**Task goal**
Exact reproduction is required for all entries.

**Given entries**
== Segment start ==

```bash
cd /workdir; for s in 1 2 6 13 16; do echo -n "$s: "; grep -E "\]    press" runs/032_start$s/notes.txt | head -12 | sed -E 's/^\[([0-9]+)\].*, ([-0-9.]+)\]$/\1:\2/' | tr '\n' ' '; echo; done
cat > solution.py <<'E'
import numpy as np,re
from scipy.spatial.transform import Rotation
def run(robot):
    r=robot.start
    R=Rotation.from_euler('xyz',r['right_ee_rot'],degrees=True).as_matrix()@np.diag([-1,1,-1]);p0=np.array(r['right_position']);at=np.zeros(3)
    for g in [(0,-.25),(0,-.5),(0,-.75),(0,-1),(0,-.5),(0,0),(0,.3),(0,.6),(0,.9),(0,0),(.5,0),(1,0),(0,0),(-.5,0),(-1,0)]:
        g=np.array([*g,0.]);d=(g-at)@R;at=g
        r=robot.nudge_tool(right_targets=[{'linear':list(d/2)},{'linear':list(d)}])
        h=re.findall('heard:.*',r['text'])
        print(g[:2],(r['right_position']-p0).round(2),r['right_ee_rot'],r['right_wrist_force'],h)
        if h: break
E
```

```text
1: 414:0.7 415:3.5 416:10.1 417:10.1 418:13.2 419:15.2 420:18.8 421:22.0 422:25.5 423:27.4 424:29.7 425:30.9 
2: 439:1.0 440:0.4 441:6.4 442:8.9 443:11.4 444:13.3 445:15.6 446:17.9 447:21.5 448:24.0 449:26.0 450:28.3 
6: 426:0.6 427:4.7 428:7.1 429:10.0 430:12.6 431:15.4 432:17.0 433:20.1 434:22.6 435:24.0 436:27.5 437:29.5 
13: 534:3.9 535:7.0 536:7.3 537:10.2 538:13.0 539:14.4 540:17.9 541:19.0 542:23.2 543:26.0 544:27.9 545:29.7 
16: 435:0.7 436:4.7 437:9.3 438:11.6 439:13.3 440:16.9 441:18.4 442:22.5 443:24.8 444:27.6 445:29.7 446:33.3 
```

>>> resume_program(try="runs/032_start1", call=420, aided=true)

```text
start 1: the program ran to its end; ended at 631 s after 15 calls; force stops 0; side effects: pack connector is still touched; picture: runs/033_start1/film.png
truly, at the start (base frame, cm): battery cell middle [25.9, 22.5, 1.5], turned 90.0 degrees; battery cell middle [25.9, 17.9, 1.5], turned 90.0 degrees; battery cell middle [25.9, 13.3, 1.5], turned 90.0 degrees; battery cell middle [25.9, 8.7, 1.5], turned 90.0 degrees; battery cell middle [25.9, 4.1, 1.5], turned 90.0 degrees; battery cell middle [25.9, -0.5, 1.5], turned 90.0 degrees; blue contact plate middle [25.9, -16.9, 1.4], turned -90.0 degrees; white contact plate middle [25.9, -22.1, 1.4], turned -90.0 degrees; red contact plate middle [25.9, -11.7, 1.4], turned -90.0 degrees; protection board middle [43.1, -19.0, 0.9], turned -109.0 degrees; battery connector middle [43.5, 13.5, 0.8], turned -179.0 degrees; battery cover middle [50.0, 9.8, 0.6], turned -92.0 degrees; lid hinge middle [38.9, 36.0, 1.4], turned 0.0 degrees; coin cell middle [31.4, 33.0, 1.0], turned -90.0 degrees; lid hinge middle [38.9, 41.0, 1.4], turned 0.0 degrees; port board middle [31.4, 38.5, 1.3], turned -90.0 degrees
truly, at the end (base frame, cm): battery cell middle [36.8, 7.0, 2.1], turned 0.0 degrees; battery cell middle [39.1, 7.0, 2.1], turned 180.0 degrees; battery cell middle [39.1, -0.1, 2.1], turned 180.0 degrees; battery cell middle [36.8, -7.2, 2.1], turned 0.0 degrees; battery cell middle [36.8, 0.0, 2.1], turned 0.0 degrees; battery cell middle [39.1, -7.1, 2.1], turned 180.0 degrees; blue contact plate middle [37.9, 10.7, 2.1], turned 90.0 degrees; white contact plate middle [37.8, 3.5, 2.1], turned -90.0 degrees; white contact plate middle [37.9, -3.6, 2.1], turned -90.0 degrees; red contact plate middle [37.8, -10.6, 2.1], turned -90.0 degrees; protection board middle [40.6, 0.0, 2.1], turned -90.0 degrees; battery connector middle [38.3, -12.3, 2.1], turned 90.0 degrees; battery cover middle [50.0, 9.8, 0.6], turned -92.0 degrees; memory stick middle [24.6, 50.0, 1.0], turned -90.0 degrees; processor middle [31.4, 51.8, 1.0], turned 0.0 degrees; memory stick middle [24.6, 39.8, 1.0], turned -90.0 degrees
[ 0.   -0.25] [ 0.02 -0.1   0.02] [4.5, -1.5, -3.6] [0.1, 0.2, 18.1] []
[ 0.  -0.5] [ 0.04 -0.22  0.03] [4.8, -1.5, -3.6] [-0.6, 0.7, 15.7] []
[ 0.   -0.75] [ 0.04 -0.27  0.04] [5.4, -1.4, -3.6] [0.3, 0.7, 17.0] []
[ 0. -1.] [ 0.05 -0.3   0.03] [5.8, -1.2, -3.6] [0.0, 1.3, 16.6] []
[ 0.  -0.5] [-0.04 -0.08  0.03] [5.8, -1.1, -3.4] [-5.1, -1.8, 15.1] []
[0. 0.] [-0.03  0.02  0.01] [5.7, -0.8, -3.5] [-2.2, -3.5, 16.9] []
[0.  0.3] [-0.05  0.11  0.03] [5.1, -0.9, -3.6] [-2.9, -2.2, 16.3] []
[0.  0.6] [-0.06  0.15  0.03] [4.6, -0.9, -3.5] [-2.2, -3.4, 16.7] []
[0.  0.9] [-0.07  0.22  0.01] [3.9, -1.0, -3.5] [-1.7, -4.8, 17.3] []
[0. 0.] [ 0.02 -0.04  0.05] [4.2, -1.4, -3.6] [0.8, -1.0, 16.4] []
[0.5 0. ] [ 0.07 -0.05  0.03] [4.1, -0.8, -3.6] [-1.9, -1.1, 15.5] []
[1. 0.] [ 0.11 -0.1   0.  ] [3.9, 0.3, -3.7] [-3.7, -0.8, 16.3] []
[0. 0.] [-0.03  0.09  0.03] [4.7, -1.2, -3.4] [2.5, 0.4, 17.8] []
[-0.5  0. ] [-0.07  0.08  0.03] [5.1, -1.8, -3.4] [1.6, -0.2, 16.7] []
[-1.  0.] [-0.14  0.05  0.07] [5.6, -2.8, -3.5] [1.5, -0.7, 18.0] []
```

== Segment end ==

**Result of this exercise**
```bash
cd /workdir; for s in 1 2 6 13 16; do echo -n "$s: "; grep -E "\]    press" runs/032_start$s/notes.txt | head -12 | sed -E 's/^\[([0-9]+)\].*, ([-0-9.]+)\]$/\1:\2/' | tr '\n' ' '; echo; done
cat > solution.py <<'E'
import numpy as np,re
from scipy.spatial.transform import Rotation
def run(robot):
    r=robot.start
    R=Rotation.from_euler('xyz',r['right_ee_rot'],degrees=True).as_matrix()@np.diag([-1,1,-1]);p0=np.array(r['right_position']);at=np.zeros(3)
    for g in [(0,-.25),(0,-.5),(0,-.75),(0,-1),(0,-.5),(0,0),(0,.3),(0,.6),(0,.9),(0,0),(.5,0),(1,0),(0,0),(-.5,0),(-1,0)]:
        g=np.array([*g,0.]);d=(g-at)@R;at=g
        r=robot.nudge_tool(right_targets=[{'linear':list(d/2)},{'linear':list(d)}])
        h=re.findall('heard:.*',r['text'])
        print(g[:2],(r['right_position']-p0).round(2),r['right_ee_rot'],r['right_wrist_force'],h)
        if h: break
E
```

```text
1: 414:0.7 415:3.5 416:10.1 417:10.1 418:13.2 419:15.2 420:18.8 421:22.0 422:25.5 423:27.4 424:29.7 425:30.9 
2: 439:1.0 440:0.4 441:6.4 442:8.9 443:11.4 444:13.3 445:15.6 446:17.9 447:21.5 448:24.0 449:26.0 450:28.3 
6: 426:0.6 427:4.7 428:7.1 429:10.0 430:12.6 431:15.4 432:17.0 433:20.1 434:22.6 435:24.0 436:27.5 437:29.5 
13: 534:3.9 535:7.0 536:7.3 537:10.2 538:13.0 539:14.4 540:17.9 541:19.0 542:23.2 543:26.0 544:27.9 545:29.7 
16: 435:0.7 436:4.7 437:9.3 438:11.6 439:13.3 440:16.9 441:18.4 442:22.5 443:24.8 444:27.6 445:29.7 446:33.3 
```

>>> resume_program(try="runs/032_start1", call=420, aided=true)

```text
start 1: the program ran to its end; ended at 631 s after 15 calls; force stops 0; side effects: pack connector is still touched; picture: runs/033_start1/film.png
truly, at the start (base frame, cm): battery cell middle [25.9, 22.5, 1.5], turned 90.0 degrees; battery cell middle [25.9, 17.9, 1.5], turned 90.0 degrees; battery cell middle [25.9, 13.3, 1.5], turned 90.0 degrees; battery cell middle [25.9, 8.7, 1.5], turned 90.0 degrees; battery cell middle [25.9, 4.1, 1.5], turned 90.0 degrees; battery cell middle [25.9, -0.5, 1.5], turned 90.0 degrees; blue contact plate middle [25.9, -16.9, 1.4], turned -90.0 degrees; white contact plate middle [25.9, -22.1, 1.4], turned -90.0 degrees; red contact plate middle [25.9, -11.7, 1.4], turned -90.0 degrees; protection board middle [43.1, -19.0, 0.9], turned -109.0 degrees; battery connector middle [43.5, 13.5, 0.8], turned -179.0 degrees; battery cover middle [50.0, 9.8, 0.6], turned -92.0 degrees; lid hinge middle [38.9, 36.0, 1.4], turned 0.0 degrees; coin cell middle [31.4, 33.0, 1.0], turned -90.0 degrees; lid hinge middle [38.9, 41.0, 1.4], turned 0.0 degrees; port board middle [31.4, 38.5, 1.3], turned -90.0 degrees
truly, at the end (base frame, cm): battery cell middle [36.8, 7.0, 2.1], turned 0.0 degrees; battery cell middle [39.1, 7.0, 2.1], turned 180.0 degrees; battery cell middle [39.1, -0.1, 2.1], turned 180.0 degrees; battery cell middle [36.8, -7.2, 2.1], turned 0.0 degrees; battery cell middle [36.8, 0.0, 2.1], turned 0.0 degrees; battery cell middle [39.1, -7.1, 2.1], turned 180.0 degrees; blue contact plate middle [37.9, 10.7, 2.1], turned 90.0 degrees; white contact plate middle [37.8, 3.5, 2.1], turned -90.0 degrees; white contact plate middle [37.9, -3.6, 2.1], turned -90.0 degrees; red contact plate middle [37.8, -10.6, 2.1], turned -90.0 degrees; protection board middle [40.6, 0.0, 2.1], turned -90.0 degrees; battery connector middle [38.3, -12.3, 2.1], turned 90.0 degrees; battery cover middle [50.0, 9.8, 0.6], turned -92.0 degrees; memory stick middle [24.6, 50.0, 1.0], turned -90.0 degrees; processor middle [31.4, 51.8, 1.0], turned 0.0 degrees; memory stick middle [24.6, 39.8, 1.0], turned -90.0 degrees
[ 0.   -0.25] [ 0.02 -0.1   0.02] [4.5, -1.5, -3.6] [0.1, 0.2, 18.1] []
[ 0.  -0.5] [ 0.04 -0.22  0.03] [4.8, -1.5, -3.6] [-0.6, 0.7, 15.7] []
[ 0.   -0.75] [ 0.04 -0.27  0.04] [5.4, -1.4, -3.6] [0.3, 0.7, 17.0] []
[ 0. -1.] [ 0.05 -0.3   0.03] [5.8, -1.2, -3.6] [0.0, 1.3, 16.6] []
[ 0.  -0.5] [-0.04 -0.08  0.03] [5.8, -1.1, -3.4] [-5.1, -1.8, 15.1] []
[0. 0.] [-0.03  0.02  0.01] [5.7, -0.8, -3.5] [-2.2, -3.5, 16.9] []
[0.  0.3] [-0.05  0.11  0.03] [5.1, -0.9, -3.6] [-2.9, -2.2, 16.3] []
[0.  0.6] [-0.06  0.15  0.03] [4.6, -0.9, -3.5] [-2.2, -3.4, 16.7] []
[0.  0.9] [-0.07  0.22  0.01] [3.9, -1.0, -3.5] [-1.7, -4.8, 17.3] []
[0. 0.] [ 0.02 -0.04  0.05] [4.2, -1.4, -3.6] [0.8, -1.0, 16.4] []
[0.5 0. ] [ 0.07 -0.05  0.03] [4.1, -0.8, -3.6] [-1.9, -1.1, 15.5] []
[1. 0.] [ 0.11 -0.1   0.  ] [3.9, 0.3, -3.7] [-3.7, -0.8, 16.3] []
[0. 0.] [-0.03  0.09  0.03] [4.7, -1.2, -3.4] [2.5, 0.4, 17.8] []
[-0.5  0. ] [-0.07  0.08  0.03] [5.1, -1.8, -3.4] [1.6, -0.2, 16.7] []
[-1.  0.] [-0.14  0.05  0.07] [5.6, -2.8, -3.5] [1.5, -0.7, 18.0] []
```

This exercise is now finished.